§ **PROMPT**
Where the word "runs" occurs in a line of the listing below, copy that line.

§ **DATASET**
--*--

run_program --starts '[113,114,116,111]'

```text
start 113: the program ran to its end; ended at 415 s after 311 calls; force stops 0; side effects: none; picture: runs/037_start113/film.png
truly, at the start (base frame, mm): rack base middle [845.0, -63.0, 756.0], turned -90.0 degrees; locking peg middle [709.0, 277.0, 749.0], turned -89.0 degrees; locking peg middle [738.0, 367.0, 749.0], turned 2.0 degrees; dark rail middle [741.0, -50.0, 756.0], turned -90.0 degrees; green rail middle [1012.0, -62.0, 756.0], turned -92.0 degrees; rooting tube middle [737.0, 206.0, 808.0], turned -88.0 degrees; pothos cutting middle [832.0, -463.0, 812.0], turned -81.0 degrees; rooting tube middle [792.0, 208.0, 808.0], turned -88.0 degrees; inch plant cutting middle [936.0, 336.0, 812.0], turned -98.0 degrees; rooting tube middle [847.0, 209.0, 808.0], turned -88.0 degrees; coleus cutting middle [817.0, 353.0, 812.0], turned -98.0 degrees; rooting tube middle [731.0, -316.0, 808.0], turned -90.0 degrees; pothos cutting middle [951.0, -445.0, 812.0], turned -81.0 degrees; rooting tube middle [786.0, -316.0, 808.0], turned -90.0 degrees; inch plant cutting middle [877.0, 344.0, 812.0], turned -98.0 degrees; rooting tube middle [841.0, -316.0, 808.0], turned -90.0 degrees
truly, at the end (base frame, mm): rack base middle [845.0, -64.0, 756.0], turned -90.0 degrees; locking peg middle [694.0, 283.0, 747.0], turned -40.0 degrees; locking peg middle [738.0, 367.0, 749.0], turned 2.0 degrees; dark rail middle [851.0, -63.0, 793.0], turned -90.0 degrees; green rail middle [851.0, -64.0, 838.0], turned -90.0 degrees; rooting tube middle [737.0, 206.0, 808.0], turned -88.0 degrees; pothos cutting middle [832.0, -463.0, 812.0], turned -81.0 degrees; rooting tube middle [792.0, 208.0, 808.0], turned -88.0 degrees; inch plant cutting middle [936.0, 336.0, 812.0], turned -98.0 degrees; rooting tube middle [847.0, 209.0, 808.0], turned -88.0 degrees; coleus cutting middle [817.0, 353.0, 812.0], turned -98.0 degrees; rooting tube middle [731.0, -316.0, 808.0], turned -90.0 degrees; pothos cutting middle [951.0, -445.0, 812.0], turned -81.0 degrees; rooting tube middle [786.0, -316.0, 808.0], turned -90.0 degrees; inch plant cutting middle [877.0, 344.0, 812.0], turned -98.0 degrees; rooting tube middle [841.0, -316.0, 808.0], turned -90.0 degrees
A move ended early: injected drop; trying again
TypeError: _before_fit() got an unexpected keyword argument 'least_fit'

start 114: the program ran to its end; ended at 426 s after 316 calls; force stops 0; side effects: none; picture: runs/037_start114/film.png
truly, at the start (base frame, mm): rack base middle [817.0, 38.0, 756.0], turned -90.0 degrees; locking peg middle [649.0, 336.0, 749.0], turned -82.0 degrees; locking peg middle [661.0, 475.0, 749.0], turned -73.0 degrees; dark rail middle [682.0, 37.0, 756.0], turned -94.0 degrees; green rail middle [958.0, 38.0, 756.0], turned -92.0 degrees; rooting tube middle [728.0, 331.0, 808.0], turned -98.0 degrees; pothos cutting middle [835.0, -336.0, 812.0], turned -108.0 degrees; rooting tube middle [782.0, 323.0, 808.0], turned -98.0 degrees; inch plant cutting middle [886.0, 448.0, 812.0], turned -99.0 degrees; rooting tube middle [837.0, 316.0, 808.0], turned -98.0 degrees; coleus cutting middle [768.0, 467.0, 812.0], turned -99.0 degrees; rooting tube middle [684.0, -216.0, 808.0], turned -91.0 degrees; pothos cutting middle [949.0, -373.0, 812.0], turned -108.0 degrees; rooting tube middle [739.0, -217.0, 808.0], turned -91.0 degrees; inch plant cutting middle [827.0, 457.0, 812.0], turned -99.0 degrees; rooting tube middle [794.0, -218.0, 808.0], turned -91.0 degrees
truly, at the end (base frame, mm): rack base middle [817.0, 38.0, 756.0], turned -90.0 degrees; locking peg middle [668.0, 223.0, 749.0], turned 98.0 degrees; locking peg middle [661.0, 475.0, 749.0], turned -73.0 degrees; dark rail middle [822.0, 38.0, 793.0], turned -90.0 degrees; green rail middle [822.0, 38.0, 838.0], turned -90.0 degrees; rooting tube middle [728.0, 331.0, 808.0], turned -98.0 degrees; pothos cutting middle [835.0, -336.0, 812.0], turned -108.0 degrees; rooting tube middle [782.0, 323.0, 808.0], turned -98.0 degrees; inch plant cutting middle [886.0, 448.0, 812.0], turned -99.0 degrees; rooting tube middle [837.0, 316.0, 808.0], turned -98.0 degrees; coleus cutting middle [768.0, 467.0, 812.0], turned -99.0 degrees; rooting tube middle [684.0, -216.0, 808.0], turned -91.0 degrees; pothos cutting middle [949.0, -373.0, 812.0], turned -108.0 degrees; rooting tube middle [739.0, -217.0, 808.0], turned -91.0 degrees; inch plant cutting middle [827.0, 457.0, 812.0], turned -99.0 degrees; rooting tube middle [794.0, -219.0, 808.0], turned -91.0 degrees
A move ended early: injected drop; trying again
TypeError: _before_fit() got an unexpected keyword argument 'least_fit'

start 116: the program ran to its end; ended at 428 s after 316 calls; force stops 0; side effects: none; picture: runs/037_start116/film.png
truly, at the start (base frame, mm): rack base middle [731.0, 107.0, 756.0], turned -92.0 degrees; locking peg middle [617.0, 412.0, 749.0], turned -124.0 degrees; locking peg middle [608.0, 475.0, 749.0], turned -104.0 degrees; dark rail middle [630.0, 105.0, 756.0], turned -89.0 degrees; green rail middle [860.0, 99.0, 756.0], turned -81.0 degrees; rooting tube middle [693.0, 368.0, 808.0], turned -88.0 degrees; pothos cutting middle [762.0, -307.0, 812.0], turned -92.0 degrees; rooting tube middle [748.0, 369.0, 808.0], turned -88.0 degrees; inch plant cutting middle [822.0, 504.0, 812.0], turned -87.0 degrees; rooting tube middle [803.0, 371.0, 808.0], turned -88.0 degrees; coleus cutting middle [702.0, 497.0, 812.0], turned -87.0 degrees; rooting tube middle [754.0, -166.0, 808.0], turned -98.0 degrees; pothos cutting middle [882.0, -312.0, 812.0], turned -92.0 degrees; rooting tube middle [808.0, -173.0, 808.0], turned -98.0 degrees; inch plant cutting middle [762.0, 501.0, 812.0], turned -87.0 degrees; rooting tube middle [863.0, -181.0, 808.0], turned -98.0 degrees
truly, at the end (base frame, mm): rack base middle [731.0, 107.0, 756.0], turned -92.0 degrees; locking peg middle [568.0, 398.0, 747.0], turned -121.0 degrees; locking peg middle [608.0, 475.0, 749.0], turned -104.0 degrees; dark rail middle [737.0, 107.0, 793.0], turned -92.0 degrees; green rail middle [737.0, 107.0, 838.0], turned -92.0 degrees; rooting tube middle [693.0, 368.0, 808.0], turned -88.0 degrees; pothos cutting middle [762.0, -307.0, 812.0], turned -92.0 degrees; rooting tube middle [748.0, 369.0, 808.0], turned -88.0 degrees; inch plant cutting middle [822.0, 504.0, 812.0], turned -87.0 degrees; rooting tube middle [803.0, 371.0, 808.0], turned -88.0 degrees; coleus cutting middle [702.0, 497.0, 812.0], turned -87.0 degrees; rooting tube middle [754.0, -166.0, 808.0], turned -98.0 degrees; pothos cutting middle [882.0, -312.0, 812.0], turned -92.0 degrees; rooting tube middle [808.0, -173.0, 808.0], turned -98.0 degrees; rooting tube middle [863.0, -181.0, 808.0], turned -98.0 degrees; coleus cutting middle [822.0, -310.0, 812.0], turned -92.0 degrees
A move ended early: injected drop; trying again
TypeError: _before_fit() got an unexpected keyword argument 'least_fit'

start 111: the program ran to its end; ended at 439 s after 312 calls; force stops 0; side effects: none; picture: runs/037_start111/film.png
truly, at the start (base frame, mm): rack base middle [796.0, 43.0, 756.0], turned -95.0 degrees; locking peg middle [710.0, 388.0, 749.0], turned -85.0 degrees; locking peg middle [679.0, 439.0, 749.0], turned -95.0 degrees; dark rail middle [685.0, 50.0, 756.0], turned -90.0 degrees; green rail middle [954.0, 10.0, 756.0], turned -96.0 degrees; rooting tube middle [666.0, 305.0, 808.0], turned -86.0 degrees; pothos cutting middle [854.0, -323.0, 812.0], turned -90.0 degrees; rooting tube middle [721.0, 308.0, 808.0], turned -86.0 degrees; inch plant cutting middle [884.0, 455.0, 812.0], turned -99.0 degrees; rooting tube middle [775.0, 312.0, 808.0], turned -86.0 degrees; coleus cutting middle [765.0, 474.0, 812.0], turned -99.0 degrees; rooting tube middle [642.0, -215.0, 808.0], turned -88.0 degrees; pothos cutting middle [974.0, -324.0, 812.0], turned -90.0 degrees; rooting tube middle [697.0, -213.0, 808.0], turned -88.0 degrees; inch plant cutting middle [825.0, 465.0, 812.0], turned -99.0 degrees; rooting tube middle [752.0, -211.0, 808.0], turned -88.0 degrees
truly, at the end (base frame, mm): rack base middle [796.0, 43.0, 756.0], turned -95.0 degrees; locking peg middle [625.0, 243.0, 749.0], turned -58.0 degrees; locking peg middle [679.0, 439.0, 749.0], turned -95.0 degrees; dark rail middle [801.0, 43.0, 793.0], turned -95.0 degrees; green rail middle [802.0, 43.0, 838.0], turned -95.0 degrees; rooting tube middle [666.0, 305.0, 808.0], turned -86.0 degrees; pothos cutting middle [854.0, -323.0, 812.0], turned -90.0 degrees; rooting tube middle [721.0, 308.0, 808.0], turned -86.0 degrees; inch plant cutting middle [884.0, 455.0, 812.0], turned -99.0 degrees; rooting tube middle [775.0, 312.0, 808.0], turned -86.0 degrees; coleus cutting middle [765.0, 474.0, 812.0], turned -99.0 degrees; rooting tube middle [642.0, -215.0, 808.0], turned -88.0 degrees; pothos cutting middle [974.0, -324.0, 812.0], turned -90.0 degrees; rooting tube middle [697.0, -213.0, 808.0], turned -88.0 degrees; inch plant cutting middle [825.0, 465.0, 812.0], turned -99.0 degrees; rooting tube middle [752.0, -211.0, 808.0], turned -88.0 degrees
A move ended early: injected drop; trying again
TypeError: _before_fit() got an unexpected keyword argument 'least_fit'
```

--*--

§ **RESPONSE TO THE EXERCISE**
start 113: the program ran to its end; ended at 415 s after 311 calls; force stops 0; side effects: none; picture: runs/037_start113/film.png
start 114: the program ran to its end; ended at 426 s after 316 calls; force stops 0; side effects: none; picture: runs/037_start114/film.png
start 116: the program ran to its end; ended at 428 s after 316 calls; force stops 0; side effects: none; picture: runs/037_start116/film.png
start 111: the program ran to its end; ended at 439 s after 312 calls; force stops 0; side effects: none; picture: runs/037_start111/film.png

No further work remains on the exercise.